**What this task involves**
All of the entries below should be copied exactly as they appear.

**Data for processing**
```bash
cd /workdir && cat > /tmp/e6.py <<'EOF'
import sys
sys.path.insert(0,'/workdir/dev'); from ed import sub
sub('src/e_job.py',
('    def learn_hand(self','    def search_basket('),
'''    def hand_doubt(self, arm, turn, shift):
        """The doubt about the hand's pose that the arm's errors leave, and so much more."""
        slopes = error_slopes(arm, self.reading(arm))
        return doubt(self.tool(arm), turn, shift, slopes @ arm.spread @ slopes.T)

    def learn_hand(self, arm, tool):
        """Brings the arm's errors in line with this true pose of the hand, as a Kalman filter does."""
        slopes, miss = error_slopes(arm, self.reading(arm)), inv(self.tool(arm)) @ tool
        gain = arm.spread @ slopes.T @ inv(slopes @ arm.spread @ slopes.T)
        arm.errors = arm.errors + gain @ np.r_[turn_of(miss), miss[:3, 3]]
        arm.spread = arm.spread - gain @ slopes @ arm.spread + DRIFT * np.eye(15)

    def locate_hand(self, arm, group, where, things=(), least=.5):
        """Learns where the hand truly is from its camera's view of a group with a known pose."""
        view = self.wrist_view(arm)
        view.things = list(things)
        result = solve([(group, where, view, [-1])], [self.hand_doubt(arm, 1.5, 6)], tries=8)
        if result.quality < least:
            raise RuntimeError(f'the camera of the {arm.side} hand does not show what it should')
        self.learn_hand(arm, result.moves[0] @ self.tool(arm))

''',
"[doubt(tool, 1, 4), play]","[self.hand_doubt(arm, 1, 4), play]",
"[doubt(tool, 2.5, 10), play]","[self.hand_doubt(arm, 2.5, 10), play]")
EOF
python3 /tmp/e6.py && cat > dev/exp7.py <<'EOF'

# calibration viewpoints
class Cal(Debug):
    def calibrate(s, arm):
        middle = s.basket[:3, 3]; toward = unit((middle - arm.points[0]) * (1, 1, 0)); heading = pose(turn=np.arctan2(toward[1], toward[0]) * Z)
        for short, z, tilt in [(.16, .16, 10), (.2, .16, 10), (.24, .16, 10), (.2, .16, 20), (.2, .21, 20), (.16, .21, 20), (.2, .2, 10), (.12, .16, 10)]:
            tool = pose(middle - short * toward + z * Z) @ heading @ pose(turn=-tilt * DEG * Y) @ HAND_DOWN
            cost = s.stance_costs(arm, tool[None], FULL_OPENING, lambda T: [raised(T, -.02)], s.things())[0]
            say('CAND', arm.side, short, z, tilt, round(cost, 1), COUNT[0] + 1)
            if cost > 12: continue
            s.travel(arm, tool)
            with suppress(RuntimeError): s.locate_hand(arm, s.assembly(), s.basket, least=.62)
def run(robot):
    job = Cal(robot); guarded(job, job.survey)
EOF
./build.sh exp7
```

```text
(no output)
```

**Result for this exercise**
```bash
cd /workdir && cat > /tmp/e6.py <<'EOF'
import sys
sys.path.insert(0,'/workdir/dev'); from ed import sub
sub('src/e_job.py',
('    def learn_hand(self','    def search_basket('),
'''    def hand_doubt(self, arm, turn, shift):
        """The doubt about the hand's pose that the arm's errors leave, and so much more."""
        slopes = error_slopes(arm, self.reading(arm))
        return doubt(self.tool(arm), turn, shift, slopes @ arm.spread @ slopes.T)

    def learn_hand(self, arm, tool):
        """Brings the arm's errors in line with this true pose of the hand, as a Kalman filter does."""
        slopes, miss = error_slopes(arm, self.reading(arm)), inv(self.tool(arm)) @ tool
        gain = arm.spread @ slopes.T @ inv(slopes @ arm.spread @ slopes.T)
        arm.errors = arm.errors + gain @ np.r_[turn_of(miss), miss[:3, 3]]
        arm.spread = arm.spread - gain @ slopes @ arm.spread + DRIFT * np.eye(15)

    def locate_hand(self, arm, group, where, things=(), least=.5):
        """Learns where the hand truly is from its camera's view of a group with a known pose."""
        view = self.wrist_view(arm)
        view.things = list(things)
        result = solve([(group, where, view, [-1])], [self.hand_doubt(arm, 1.5, 6)], tries=8)
        if result.quality < least:
            raise RuntimeError(f'the camera of the {arm.side} hand does not show what it should')
        self.learn_hand(arm, result.moves[0] @ self.tool(arm))

''',
"[doubt(tool, 1, 4), play]","[self.hand_doubt(arm, 1, 4), play]",
"[doubt(tool, 2.5, 10), play]","[self.hand_doubt(arm, 2.5, 10), play]")
EOF
python3 /tmp/e6.py && cat > dev/exp7.py <<'EOF'

# calibration viewpoints
class Cal(Debug):
    def calibrate(s, arm):
        middle = s.basket[:3, 3]; toward = unit((middle - arm.points[0]) * (1, 1, 0)); heading = pose(turn=np.arctan2(toward[1], toward[0]) * Z)
        for short, z, tilt in [(.16, .16, 10), (.2, .16, 10), (.24, .16, 10), (.2, .16, 20), (.2, .21, 20), (.16, .21, 20), (.2, .2, 10), (.12, .16, 10)]:
            tool = pose(middle - short * toward + z * Z) @ heading @ pose(turn=-tilt * DEG * Y) @ HAND_DOWN
            cost = s.stance_costs(arm, tool[None], FULL_OPENING, lambda T: [raised(T, -.02)], s.things())[0]
            say('CAND', arm.side, short, z, tilt, round(cost, 1), COUNT[0] + 1)
            if cost > 12: continue
            s.travel(arm, tool)
            with suppress(RuntimeError): s.locate_hand(arm, s.assembly(), s.basket, least=.62)
def run(robot):
    job = Cal(robot); guarded(job, job.survey)
EOF
./build.sh exp7
```

```text
(no output)
```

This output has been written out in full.